Do You Love Conditionally?

How do you think you’re doing loving your partner? Do you have conditions on that love?

For example, if your partner is 30 minutes late for dinner, do you become cold and ignore them for days?  Withdrawing your love like that won’t help matters. In fact, it will weaken the foundation of your relationship.

Love without conditions means that you still show up in love to your partner, even when they mess up or hurt you.  In the example above, rather than giving the cold shoulder, you could sit down and have a conversation around the situation. Let them know how you feel.  Let them explain why they were late. Try not to get triggered, but really have a heart-to-heart about it.

You don’t have to love it that they’re late, but you also don’t have to withdraw love.

Another example of conditional love includes expecting your partner to do things for you in return for what you do for them. (And getting mad when they don’t) Other examples include thinking or saying things like:

·         “I’ll only love you if…”

·         “I only want easy breezy. If things get hard or chaotic, I’m gone.”

·         “If you don’t A, B, or C, I’ll be gone.”

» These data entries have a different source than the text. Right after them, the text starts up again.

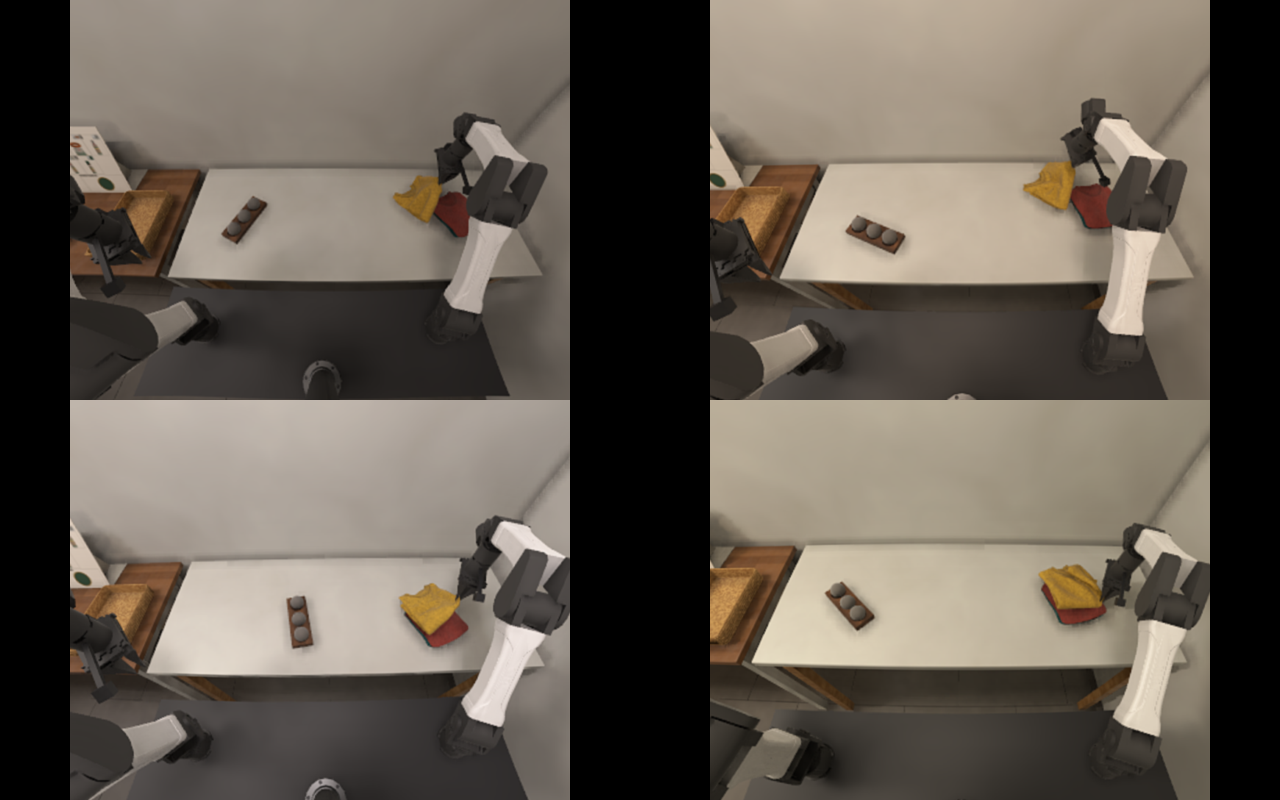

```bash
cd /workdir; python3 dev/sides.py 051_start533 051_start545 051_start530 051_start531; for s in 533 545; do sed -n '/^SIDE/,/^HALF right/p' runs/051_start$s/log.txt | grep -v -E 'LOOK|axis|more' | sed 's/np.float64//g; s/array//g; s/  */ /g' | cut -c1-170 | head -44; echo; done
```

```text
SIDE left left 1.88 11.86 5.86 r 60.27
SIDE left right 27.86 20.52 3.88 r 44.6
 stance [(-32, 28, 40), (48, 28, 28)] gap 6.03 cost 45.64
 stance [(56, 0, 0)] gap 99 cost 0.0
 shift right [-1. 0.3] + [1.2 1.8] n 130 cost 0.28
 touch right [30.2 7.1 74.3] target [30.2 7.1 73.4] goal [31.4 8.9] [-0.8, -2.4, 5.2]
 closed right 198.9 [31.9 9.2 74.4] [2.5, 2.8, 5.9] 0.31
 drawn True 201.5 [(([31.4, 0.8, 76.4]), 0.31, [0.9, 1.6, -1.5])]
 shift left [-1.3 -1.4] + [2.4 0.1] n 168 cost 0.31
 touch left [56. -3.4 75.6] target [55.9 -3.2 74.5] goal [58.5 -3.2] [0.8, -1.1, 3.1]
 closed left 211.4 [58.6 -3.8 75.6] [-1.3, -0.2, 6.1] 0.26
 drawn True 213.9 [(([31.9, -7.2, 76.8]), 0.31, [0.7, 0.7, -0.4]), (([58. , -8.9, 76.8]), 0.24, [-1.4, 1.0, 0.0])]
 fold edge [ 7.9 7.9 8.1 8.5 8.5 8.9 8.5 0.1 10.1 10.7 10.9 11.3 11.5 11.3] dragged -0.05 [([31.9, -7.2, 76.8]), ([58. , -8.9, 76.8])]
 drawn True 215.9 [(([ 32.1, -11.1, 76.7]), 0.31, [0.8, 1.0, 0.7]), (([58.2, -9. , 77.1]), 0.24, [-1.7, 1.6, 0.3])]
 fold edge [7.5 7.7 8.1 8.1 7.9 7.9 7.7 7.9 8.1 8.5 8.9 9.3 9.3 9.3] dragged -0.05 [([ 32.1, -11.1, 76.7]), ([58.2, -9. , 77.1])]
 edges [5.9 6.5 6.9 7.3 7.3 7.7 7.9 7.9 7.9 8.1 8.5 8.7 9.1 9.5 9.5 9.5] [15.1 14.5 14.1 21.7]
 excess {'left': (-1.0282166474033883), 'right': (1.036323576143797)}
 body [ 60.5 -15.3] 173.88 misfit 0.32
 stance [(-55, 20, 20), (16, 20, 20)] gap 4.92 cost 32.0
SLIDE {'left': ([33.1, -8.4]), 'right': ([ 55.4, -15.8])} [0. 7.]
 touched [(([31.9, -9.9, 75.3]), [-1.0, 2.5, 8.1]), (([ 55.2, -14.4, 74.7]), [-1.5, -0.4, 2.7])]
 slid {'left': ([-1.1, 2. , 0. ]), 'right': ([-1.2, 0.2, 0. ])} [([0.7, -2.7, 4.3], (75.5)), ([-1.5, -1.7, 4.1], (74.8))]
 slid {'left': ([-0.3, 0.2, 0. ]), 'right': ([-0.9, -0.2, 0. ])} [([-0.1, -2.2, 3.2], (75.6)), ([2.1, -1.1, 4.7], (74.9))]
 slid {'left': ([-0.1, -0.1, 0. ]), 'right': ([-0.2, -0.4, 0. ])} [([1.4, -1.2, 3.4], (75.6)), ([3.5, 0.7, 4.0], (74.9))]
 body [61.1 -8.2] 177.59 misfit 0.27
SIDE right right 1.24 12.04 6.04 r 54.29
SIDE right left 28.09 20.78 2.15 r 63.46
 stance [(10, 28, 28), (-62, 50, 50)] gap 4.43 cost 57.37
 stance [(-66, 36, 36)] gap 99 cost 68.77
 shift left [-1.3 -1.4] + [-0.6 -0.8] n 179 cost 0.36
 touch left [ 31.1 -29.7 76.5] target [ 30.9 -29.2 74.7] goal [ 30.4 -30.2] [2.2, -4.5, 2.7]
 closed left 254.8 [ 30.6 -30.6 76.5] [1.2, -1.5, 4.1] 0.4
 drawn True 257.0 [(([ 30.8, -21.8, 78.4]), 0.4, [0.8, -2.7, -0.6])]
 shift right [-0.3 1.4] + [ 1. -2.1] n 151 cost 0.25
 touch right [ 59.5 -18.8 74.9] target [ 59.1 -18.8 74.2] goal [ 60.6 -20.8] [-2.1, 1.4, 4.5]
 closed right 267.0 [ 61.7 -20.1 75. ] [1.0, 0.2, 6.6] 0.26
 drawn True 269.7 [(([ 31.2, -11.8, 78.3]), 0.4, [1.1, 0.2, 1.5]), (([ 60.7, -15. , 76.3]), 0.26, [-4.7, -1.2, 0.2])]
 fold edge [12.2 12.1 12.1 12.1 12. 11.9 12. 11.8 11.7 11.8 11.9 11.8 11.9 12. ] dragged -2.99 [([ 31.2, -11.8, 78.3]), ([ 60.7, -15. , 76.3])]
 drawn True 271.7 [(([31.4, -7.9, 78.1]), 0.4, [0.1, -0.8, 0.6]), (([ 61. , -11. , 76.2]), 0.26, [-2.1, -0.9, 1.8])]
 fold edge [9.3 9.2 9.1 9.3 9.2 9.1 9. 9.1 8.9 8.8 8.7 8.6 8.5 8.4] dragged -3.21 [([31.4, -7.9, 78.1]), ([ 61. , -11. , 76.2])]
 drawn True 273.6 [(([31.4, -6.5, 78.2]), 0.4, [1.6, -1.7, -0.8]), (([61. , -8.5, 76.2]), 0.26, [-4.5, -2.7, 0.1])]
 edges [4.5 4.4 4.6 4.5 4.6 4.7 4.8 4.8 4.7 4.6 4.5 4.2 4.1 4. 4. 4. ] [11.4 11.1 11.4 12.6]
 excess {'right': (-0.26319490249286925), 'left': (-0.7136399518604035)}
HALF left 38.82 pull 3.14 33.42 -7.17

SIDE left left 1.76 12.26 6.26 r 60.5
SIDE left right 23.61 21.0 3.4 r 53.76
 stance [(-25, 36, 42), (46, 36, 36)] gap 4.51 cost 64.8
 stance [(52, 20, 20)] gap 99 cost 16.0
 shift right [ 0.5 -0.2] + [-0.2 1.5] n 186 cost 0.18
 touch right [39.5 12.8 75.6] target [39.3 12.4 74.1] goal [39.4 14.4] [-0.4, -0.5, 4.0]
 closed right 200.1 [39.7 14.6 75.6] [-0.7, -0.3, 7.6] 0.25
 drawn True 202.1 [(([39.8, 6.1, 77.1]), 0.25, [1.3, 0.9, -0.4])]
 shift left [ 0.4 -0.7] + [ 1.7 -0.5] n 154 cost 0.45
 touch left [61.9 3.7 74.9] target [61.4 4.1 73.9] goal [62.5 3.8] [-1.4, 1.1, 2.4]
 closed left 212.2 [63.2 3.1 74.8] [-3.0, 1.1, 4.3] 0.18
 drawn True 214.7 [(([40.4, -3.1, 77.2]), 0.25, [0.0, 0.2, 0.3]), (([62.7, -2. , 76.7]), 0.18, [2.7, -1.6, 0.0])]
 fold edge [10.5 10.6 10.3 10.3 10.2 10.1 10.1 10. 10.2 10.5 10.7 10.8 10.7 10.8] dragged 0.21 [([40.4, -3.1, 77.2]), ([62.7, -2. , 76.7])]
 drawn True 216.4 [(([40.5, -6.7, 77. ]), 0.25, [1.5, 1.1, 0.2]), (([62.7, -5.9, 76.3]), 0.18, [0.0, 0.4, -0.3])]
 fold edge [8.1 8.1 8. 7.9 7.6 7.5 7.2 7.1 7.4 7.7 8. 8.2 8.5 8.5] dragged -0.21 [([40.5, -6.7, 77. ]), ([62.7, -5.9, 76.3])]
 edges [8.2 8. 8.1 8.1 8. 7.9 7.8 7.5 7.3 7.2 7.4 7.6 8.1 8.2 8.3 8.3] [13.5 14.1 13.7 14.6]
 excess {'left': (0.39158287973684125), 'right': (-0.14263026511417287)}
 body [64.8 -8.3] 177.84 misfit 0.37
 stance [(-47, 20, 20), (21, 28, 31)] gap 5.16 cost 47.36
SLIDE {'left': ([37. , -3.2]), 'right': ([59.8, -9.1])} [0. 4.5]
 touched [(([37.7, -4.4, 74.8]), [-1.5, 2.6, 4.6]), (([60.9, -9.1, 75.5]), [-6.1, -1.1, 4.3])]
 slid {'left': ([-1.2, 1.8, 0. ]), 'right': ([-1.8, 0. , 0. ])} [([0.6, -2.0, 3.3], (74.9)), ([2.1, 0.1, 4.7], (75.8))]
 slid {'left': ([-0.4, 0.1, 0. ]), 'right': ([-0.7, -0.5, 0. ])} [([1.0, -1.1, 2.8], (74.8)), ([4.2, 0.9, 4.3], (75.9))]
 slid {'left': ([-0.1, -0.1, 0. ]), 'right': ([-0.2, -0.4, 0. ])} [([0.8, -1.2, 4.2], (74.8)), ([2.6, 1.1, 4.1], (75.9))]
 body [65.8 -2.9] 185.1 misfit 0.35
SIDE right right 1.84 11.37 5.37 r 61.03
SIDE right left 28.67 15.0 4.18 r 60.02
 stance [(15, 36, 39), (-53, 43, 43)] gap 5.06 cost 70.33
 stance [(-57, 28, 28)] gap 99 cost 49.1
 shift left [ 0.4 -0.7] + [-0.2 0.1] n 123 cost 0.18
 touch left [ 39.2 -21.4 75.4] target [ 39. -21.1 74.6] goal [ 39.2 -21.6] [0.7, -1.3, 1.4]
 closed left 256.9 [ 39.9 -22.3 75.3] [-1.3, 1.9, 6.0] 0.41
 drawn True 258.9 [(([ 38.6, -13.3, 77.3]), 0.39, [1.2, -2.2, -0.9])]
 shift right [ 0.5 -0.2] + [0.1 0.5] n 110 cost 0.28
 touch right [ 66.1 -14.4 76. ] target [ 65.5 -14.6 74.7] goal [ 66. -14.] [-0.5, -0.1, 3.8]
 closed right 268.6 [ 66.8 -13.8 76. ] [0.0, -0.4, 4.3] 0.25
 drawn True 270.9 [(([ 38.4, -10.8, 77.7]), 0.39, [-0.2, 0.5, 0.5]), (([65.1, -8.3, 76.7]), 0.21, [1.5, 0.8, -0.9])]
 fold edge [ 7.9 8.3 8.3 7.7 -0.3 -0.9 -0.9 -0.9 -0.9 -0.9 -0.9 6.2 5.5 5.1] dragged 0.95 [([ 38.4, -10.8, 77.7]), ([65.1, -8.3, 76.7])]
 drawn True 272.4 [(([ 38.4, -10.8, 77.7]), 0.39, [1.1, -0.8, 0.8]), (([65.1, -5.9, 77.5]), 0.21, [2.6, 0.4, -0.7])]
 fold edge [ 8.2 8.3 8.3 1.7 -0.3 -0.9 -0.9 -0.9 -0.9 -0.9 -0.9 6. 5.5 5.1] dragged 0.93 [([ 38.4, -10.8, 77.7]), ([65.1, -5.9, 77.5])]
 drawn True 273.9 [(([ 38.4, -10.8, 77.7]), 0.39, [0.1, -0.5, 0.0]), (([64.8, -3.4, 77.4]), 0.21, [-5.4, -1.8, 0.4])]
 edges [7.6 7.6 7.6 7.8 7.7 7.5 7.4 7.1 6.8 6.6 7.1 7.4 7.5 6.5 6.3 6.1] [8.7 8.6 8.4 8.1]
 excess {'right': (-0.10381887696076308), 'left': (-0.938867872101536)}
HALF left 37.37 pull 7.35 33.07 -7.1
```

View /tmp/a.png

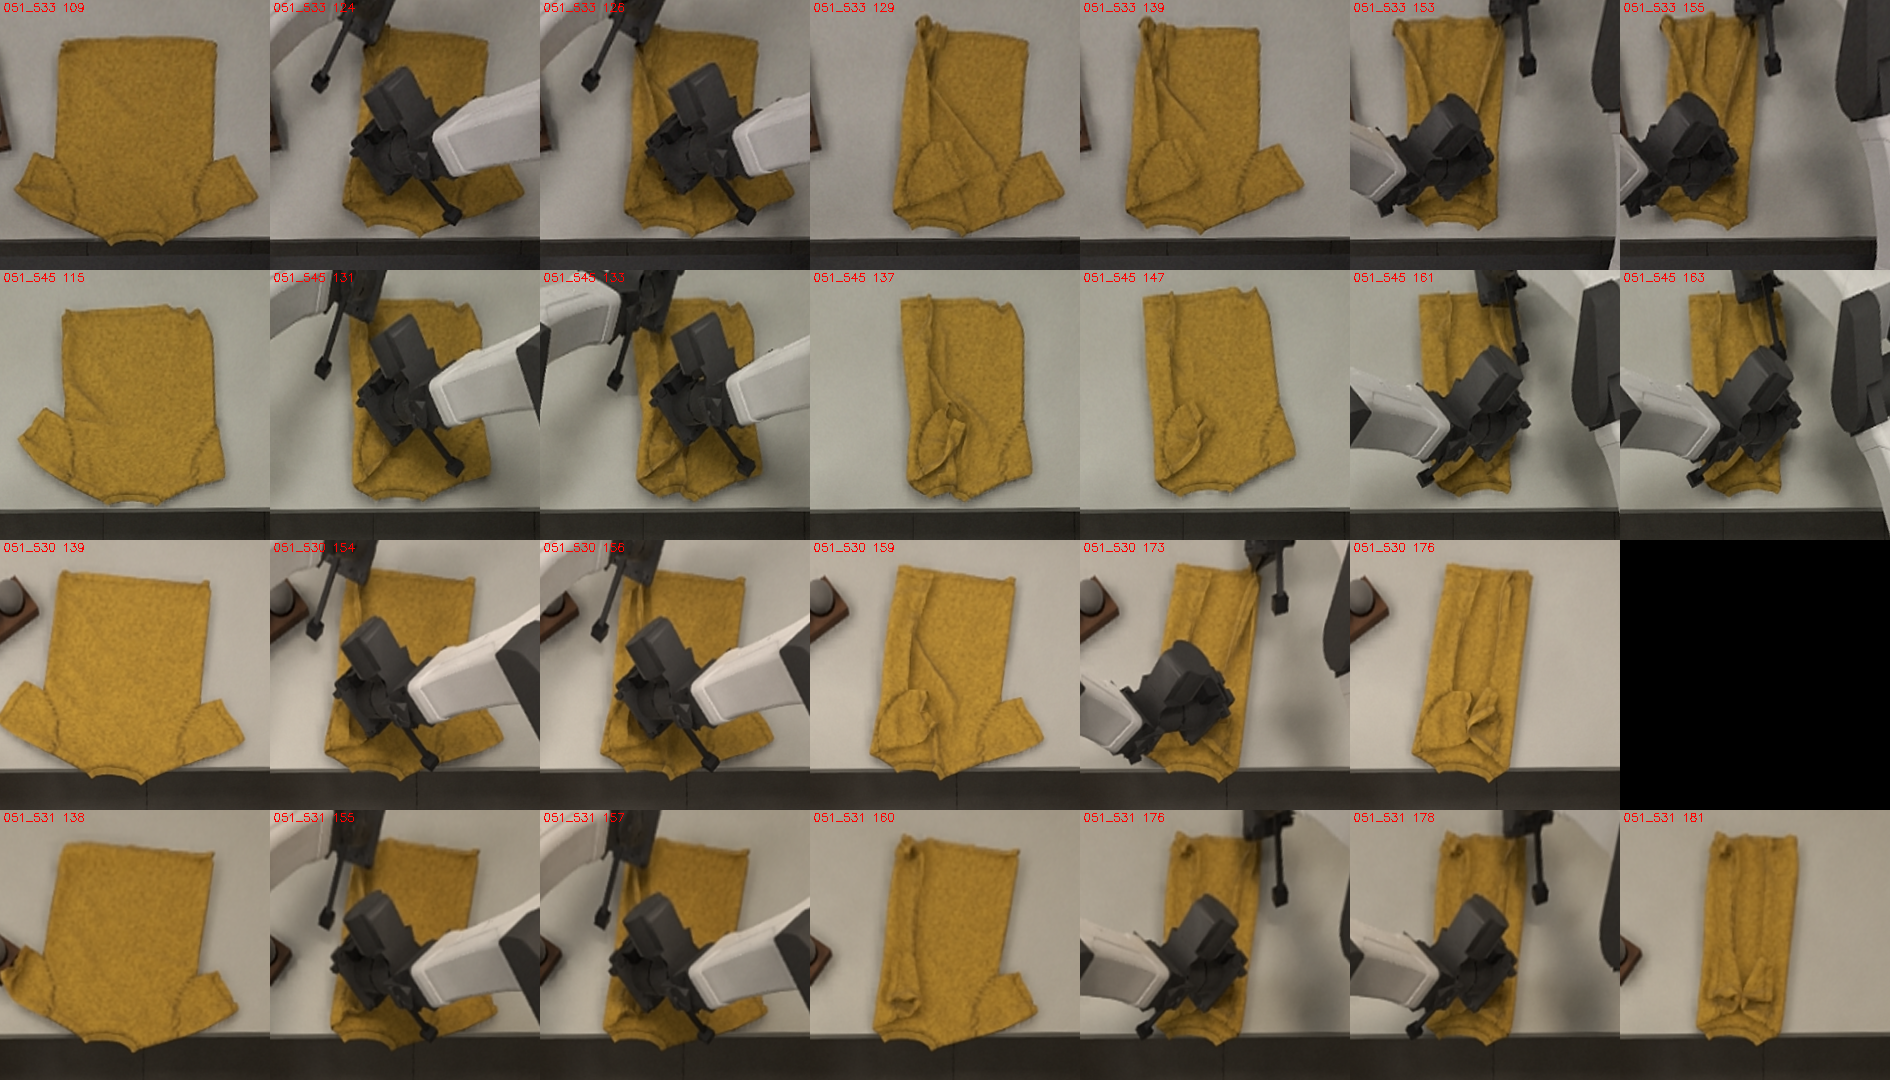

Commit To Unconditional Love

Be honest with yourself as you gauge how you love your partner. Commit to unconditional love, even if they’re not quite there yet.  Who knows? As you show up for them without conditions, they may enjoy it so much they get on board and follow suit. After all, not everyone learns how to love without conditions growing up.

Stand by your partner, declaring things like:

·         “I’m with you. I’ll love you even if you…”

·         “I’ve got your back. No matter what, I’m your partner, and I’m on your side.”

·         “When the tough times come, I’m staying. I’m in this with you.”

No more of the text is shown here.